One night cleaning up after a dinner party at our fourth floor apartment in the historic center of Buonconvento, outside Siena, a wine glass broke in Joe’s hand. A panicked cry issued forth from this otherwise quiet and reserved person, who was now rocking back and forth in pain as blood spewed from his hand. The cut was deep and clearly needed stitches, but it was after 1 a.m., and we had no appetite for the forty-minute drive to the hospital in Siena. We did not consider the Covid risk, as there had been so few cases in the province. The urgency of the situation helped me summon the resolve to improvise a bandage from cleaning rags to stop the bleeding. The idea was to make a temporary fix and deal with it in the morning.

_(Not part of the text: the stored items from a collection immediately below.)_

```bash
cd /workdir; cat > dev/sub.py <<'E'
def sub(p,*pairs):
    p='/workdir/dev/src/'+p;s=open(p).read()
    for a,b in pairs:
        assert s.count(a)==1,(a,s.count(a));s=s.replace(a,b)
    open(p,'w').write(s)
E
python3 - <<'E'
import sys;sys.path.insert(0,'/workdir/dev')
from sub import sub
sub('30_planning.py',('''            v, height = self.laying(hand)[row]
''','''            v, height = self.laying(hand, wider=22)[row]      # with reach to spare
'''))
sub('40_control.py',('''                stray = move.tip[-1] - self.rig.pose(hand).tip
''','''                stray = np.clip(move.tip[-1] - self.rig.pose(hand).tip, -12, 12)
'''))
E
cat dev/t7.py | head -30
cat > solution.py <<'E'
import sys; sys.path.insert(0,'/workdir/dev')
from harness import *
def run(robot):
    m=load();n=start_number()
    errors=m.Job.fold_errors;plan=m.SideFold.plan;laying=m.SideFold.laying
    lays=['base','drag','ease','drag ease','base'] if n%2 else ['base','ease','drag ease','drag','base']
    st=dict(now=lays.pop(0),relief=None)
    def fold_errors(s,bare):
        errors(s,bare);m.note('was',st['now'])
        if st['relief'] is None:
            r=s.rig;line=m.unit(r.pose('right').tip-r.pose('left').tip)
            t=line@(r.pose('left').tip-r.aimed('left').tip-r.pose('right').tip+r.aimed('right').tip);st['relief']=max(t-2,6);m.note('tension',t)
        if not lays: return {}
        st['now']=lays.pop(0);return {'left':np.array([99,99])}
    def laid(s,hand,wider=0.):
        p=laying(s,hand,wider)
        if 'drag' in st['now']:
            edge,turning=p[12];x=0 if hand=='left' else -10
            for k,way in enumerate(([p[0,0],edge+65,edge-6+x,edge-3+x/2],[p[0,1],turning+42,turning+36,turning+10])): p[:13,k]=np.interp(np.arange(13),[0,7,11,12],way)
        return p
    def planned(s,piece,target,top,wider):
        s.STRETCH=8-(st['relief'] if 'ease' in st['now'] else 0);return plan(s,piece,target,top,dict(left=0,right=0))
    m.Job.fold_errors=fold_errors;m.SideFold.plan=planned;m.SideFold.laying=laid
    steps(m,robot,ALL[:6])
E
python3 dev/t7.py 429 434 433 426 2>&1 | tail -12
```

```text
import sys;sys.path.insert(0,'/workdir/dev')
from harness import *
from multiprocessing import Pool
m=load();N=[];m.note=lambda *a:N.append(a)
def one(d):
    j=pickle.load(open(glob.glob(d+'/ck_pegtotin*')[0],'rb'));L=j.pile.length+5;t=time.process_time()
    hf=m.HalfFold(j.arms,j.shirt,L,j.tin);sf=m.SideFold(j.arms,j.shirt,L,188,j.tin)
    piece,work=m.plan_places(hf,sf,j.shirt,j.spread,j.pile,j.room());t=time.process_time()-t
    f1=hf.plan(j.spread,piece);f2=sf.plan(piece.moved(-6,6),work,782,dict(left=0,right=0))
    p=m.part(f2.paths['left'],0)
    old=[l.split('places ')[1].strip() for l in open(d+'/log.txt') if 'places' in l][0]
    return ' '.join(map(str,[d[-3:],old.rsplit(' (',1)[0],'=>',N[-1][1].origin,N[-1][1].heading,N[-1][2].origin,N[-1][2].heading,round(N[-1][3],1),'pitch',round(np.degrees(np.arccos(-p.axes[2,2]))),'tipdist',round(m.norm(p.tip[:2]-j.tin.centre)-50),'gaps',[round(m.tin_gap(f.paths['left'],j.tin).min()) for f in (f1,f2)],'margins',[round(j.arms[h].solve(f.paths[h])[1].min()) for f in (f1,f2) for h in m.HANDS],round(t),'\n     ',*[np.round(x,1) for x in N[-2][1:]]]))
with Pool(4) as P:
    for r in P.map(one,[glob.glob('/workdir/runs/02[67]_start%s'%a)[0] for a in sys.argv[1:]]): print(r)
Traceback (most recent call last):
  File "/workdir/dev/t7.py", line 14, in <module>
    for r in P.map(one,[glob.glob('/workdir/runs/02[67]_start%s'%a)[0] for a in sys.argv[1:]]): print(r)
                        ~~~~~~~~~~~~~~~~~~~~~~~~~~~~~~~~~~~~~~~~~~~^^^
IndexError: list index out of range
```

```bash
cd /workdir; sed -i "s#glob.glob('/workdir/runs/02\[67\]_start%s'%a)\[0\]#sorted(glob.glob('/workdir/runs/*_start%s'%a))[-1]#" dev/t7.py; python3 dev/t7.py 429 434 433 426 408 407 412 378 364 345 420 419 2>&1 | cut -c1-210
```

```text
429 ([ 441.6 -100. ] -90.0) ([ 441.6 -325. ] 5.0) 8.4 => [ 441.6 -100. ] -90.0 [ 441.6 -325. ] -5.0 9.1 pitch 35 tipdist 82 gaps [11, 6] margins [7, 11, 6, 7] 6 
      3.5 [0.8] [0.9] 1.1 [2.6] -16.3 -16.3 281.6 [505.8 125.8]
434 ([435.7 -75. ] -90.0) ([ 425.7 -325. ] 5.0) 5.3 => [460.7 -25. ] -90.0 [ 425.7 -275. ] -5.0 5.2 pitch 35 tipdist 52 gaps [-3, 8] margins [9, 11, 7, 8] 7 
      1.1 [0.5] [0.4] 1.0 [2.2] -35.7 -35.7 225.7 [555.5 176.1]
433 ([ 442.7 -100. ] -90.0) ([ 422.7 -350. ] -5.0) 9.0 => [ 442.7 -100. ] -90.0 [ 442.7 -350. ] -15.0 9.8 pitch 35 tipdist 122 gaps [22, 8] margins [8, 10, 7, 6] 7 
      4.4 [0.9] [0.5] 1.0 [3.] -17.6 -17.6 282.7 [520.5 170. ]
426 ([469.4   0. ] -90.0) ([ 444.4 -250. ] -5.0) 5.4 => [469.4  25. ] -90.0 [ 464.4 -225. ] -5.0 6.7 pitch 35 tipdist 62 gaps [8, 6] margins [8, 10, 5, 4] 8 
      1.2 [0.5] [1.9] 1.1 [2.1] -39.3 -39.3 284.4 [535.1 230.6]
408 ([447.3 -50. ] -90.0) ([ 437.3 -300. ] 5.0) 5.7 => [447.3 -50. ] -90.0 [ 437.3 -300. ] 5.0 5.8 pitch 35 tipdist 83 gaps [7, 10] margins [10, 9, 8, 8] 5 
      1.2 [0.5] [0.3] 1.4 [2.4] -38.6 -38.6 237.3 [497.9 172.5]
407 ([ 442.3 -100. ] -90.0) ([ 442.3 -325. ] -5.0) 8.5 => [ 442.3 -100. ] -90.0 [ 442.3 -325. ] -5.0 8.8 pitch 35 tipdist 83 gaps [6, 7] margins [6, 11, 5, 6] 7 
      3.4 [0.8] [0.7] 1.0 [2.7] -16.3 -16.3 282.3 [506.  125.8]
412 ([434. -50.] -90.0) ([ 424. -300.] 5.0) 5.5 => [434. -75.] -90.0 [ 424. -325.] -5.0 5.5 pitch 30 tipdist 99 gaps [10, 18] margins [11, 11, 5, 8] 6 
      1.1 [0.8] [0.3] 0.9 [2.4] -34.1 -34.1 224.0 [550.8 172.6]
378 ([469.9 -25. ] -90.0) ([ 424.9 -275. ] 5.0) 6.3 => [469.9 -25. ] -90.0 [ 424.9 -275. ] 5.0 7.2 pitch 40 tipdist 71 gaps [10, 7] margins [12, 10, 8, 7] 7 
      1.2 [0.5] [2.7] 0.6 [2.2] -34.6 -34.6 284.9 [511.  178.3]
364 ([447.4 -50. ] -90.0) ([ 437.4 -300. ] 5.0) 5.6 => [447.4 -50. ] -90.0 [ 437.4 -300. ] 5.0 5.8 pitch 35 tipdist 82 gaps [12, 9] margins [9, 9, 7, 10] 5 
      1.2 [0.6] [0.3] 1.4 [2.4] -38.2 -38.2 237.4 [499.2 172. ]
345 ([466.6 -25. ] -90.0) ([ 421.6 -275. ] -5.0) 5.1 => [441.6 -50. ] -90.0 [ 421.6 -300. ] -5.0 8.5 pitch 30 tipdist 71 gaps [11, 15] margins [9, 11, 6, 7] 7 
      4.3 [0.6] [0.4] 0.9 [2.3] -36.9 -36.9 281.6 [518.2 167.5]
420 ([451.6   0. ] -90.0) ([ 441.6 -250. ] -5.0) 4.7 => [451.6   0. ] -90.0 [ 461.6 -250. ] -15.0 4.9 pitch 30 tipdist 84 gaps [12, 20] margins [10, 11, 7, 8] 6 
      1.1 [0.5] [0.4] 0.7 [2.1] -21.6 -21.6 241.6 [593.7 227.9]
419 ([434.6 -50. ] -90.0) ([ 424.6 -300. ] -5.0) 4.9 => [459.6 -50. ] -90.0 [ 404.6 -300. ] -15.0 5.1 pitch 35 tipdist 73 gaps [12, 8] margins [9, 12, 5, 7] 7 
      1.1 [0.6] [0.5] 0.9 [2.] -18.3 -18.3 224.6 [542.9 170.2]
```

The next day, I made calls to four friends, explained the situation, and asked for advice. The unanimous recommendation was to go to the emergency room, the Pronto Soccorso. But as we readied ourselves to forfeit the day to traveling and waiting for help, one friend called back and told me about another option she had forgotten about. Apparently there is a man in the village, a retired health care worker, a general medical fix-it guy, who deals with problems like ours. She was willing to call him to describe the situation and offered to give me his number to set up an appointment. Curious and reluctant to spend hours at the hospital, I acceded.

Minutes later, I connected to the hurried voice of Libero (a name meaning “free” or “available”), who was busy with something outside of town but willing to stop by when he returned.

“You mean you will come to our home?”, I asked incredulously.

“Of course!” he responded. Reacting as if a house call was completely normal, I gave him our address, and waited for the doorbell to ring.

“Why is it that most of my house calls involve walking up so many stairs?” So exclaimed the voice of the yet unseen Libero as he struggled up the steps to our top floor apartment. The balding and masked figure who presented himself was winded from the climb. Sweat was seeping through his shirt. He carried two shopping bags full of supplies. Uninterested in small talk, he entered our home at a determined pace, serious and focused on the job at hand. Literally.

Libero treating Joe Vinson at home in Buonconvento.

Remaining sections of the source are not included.